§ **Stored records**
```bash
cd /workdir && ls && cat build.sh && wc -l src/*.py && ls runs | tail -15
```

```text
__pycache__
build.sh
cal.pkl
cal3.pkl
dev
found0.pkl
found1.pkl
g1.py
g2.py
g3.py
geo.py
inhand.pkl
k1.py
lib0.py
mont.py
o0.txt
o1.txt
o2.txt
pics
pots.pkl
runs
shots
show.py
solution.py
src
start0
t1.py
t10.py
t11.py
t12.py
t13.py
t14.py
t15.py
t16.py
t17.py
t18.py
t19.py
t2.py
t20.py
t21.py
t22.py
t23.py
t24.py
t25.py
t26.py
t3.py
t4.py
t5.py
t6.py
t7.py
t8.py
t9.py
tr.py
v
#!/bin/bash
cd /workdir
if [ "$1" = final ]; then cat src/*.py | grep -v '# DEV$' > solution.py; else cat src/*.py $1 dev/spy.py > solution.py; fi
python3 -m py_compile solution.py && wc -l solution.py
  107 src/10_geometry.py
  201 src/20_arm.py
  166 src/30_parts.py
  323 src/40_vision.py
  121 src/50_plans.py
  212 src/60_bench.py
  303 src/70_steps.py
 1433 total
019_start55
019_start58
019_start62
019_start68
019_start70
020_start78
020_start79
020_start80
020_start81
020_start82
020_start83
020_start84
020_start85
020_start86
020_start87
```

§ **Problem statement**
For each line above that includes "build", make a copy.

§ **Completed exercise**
cd /workdir && ls && cat build.sh && wc -l src/*.py && ls runs | tail -15
build.sh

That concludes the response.